Washington DC

Since NASA put its Terrestrial Planet Finder (TPF) missions on indefinite hold earlier this year, researchers have proposed at least four alternative and much cheaper spacecraft that could capture starlight reflected from other worlds beyond our Solar System.

The proposals range from using a giant shield placed 1.5 million kilometres from Earth, as suggested by Webster Cash of the University of Colorado, Boulder, in this week's Nature (see page 51), to telescopes with unusual mirrors and finely engineered cameras. The missions have been proposed to NASA's Discovery programme, which caps the costs of its projects at US$425 million — about a tenth of the cost of NASA's successor to Hubble, the James Webb Space Telescope (JWST).

“The field is more alive than ever,” says Alan Boss, a planetary modeller at the Carnegie Institution of Washington.

Astronomers have indirectly detected 194 extrasolar planets so far, all from the ground, by watching the behaviour of their parent stars. But for direct detection, and to stand a chance of studying the planets detected, orbit is the place to be.

Hope is growing that Earth-like planets beyond our Solar System might be detected by new methods. Credit: NASA/ESA/G. BACON (STSCI)

The TPF, which would cost much more than the JWST, consisted of two planet-spotting missions that would have picked up small fry the size of Earth. The mission was among the top recommendations of a 2000 National Research Council panel, and featured in President George W. Bush's vision for space exploration in 2004. But competing priorities caused the agency to decide that the TPF should be “deferred indefinitely” and to delay a smaller planet-hunting Space Interferometry Mission by three years (see Nature 439, 768–769; 200610.1038/439768a). A similarly ambitious European mission, Darwin, has a proposed launch date of 2015.

But researchers are increasingly optimistic that they can glimpse an alien planet through other methods.

Cash's scheme is to place a specially designed piece of black plastic-bag-like material, 30–50 metres in diameter, between the JWST and a target star, allowing the scope to pick up the faint light of orbiting planets. The shield would have to be about 40,000 kilometres from the telescope — itself around 1.5 million kilometres from Earth — and designed in a distinctive petal shape so that starlight leaking around the edges doesn't drown out the planets. It would have to be able to relocate over great distances to interpose itself between the JWST and various different stars, making it little more than a “big fuel tank with a hefty bag attached”, Cash says. But he thinks it could reveal Earth-sized planets around nearby stars.

NASA is now considering Cash's scheme, along with several other ideas, as possible Discovery missions. “In the past five years, there's been an exponential growth in concepts,” says Olivier Guyon, an astronomer at the Subaru telescope on Mauna Kea, Hawaii. Guyon has his own application in with NASA for a 1.2-metre space telescope, which would have a configuration of aspherical mirrors that cut down the light from a star enough to directly observe Jupiter-like planets in nearby systems.

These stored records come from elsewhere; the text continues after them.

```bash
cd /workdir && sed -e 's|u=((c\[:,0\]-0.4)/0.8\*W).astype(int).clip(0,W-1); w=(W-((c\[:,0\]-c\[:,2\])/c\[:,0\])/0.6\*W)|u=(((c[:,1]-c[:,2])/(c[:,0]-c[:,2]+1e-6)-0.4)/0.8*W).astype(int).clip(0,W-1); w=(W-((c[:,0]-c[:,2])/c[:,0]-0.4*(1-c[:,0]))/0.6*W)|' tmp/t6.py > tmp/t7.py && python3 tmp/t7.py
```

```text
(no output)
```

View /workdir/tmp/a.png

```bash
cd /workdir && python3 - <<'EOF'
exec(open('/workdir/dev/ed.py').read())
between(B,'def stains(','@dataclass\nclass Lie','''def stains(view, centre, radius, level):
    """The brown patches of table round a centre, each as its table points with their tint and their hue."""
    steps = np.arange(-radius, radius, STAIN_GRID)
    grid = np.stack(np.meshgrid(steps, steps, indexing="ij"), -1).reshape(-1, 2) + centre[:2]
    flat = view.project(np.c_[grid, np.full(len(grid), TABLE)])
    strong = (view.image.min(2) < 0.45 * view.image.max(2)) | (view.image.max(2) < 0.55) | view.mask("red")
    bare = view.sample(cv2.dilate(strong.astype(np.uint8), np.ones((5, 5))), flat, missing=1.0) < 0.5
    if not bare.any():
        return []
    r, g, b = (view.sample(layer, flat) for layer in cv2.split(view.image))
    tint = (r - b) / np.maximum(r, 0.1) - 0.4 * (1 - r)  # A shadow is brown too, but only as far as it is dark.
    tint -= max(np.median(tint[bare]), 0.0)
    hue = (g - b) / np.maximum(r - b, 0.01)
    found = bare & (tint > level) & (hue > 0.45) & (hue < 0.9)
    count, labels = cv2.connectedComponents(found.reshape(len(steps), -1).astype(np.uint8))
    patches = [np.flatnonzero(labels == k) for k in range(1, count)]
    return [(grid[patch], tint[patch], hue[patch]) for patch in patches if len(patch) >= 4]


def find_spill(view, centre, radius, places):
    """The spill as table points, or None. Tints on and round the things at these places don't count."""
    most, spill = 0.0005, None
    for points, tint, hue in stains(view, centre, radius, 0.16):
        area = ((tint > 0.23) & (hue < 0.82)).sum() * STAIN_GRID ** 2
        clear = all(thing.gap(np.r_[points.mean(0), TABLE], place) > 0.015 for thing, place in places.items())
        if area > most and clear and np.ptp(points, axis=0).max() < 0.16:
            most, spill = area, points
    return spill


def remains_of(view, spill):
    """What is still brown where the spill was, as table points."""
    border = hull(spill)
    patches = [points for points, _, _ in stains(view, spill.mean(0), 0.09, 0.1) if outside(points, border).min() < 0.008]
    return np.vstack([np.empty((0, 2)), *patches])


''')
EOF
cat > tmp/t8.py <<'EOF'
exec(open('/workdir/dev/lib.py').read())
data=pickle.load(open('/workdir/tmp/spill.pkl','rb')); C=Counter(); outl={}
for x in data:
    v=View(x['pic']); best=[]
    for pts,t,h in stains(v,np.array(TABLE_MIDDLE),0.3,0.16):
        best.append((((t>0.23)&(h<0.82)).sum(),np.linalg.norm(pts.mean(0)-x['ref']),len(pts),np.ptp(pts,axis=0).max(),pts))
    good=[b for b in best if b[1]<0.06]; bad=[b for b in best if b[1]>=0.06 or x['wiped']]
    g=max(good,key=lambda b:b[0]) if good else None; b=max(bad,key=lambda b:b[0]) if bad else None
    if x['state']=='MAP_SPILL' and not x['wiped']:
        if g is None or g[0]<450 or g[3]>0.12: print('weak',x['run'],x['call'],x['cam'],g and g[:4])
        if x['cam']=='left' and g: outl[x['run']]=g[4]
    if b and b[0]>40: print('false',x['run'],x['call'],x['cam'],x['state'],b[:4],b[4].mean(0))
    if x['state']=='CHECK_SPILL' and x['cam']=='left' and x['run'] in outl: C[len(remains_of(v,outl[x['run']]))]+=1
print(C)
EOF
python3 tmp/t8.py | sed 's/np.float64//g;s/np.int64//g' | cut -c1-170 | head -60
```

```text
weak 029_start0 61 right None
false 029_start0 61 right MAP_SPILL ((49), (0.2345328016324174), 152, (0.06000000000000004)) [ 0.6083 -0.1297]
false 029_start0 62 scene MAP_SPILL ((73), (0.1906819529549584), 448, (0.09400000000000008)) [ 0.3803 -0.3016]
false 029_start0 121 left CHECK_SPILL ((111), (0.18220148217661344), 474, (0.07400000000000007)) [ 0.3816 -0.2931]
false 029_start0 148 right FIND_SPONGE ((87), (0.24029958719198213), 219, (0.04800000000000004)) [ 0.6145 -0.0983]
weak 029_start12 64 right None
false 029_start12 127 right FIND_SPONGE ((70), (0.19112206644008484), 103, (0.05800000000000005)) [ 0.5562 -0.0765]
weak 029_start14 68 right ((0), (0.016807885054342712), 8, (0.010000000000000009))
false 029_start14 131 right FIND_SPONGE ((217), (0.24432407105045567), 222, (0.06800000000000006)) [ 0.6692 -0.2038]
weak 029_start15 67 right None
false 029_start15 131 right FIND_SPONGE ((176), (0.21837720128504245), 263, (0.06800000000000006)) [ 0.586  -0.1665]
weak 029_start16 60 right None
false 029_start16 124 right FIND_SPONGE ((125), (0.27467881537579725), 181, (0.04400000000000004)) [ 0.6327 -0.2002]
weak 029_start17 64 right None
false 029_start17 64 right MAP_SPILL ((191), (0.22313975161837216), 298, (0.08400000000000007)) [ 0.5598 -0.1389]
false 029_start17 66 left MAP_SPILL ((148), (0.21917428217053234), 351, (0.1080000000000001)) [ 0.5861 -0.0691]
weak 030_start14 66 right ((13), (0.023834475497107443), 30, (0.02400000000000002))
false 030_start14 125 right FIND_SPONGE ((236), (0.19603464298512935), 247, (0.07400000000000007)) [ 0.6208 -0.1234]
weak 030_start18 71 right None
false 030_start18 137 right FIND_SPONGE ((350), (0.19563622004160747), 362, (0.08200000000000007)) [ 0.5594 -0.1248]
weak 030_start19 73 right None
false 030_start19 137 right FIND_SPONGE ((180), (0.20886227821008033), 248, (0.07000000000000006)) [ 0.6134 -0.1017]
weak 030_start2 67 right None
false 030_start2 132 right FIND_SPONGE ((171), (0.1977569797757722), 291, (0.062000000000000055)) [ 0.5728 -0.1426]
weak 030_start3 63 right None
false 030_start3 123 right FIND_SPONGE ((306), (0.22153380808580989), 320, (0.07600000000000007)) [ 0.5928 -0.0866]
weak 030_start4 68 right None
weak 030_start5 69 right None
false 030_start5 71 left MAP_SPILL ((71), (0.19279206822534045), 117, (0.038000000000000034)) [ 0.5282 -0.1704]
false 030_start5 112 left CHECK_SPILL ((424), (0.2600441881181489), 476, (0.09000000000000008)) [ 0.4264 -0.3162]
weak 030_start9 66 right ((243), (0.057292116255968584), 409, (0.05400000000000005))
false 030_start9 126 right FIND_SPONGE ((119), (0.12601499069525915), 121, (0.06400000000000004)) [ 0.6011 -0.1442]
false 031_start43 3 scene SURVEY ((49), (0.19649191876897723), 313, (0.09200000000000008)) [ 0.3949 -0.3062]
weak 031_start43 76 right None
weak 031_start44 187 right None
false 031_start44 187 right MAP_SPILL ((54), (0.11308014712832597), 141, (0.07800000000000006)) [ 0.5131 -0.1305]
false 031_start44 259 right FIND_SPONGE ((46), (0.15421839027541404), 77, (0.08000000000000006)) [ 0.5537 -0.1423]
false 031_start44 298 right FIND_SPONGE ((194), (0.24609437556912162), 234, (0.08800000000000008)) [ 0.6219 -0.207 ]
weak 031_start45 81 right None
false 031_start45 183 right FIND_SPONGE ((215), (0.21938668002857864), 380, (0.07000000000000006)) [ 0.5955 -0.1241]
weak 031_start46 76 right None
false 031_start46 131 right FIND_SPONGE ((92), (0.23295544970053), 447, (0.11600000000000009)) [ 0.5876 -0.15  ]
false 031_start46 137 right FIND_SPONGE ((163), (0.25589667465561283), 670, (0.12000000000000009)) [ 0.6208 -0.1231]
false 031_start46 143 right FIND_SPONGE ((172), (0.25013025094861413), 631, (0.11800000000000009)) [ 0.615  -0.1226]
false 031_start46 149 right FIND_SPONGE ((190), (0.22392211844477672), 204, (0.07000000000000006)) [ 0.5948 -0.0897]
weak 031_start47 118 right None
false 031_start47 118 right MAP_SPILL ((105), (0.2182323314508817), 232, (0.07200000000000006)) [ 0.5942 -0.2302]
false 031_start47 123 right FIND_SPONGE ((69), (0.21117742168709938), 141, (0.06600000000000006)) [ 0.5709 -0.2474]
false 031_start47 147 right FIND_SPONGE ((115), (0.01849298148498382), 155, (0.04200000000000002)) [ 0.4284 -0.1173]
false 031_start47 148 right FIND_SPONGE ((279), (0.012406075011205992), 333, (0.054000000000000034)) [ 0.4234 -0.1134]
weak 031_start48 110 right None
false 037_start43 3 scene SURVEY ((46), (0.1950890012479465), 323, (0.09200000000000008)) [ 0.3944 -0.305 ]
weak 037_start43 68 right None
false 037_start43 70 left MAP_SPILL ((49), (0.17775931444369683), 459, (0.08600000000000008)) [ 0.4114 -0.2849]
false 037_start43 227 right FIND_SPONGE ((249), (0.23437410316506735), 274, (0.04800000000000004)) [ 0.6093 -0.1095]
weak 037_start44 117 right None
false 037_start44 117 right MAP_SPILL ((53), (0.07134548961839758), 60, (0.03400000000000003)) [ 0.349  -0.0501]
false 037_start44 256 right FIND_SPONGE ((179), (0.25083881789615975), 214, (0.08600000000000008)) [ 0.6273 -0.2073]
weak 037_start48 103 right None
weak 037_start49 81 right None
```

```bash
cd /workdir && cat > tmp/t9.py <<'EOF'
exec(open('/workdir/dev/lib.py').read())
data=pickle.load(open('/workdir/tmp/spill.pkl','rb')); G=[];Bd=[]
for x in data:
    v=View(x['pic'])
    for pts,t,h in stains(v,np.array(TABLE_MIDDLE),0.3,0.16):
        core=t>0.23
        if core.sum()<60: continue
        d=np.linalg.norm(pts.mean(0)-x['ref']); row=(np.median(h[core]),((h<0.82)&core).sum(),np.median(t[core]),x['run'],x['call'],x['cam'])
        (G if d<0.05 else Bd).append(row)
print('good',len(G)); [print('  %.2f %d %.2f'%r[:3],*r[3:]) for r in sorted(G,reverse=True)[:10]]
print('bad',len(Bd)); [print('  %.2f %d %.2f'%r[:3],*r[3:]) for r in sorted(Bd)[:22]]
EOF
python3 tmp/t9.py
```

If we were relying solely on NASA space missions, the field would have screeched to a halt.

Other teams from NASA laboratories have their own ideas. The Eclipse mission from the Jet Propulsion Laboratory in Pasadena, California, would use an advanced camera to screen out starlight, while the EPIC mission from the Goddard Space Flight Center in Greenbelt, Maryland, would use interfero-metry to cancel out starlight, leaving dimmer planets visible. Richard Lyon, EPIC's project scientist at Goddard, says that if his team does not win funding this autumn, they might be able to make the mission even cheaper by shrinking the telescope to fit inside a 1.5-metre-long tube just 45 centimetres in diam-eter. But a telescope that small, he notes, would have to stare at a single star for almost a year before gathering enough light to detect a planet.

It's not certain that any of these missions will reach space, says Boss. Because of cutbacks to NASA's science budget, researchers must apply for grants for these missions through the Discovery programme, which is normally reserved for missions within our Solar System. Only one such project — the Kepler mission to search for Earth-sized planets eclipsing distant stars — has won funding that way. Kepler, a 1.4-metre telescope, is set to launch in 2008.

Now TPF itself may have been granted a small reprieve, according to Charles Beichman, the mission's project scientist at the Jet Propulsion Laboratory. A congressional budget committee has tentatively earmarked $10 million for the programme, after the president's budget request earlier this year would have wiped it out completely. If finalized, the money would keep the mission on life support. “But it's clear that the TPF is going to be a long time in the future,” says Beichman.

Meanwhile, several ground-based searches are in the planning stages or under way. And in October, the French space agency plans to launch a 30-centimetre space telescope called Corot, with a mission similar to Kepler's. “If we were relying solely on [approved] NASA space missions, the field would have screeched to a halt,” says Boss. “But thank God we're not.”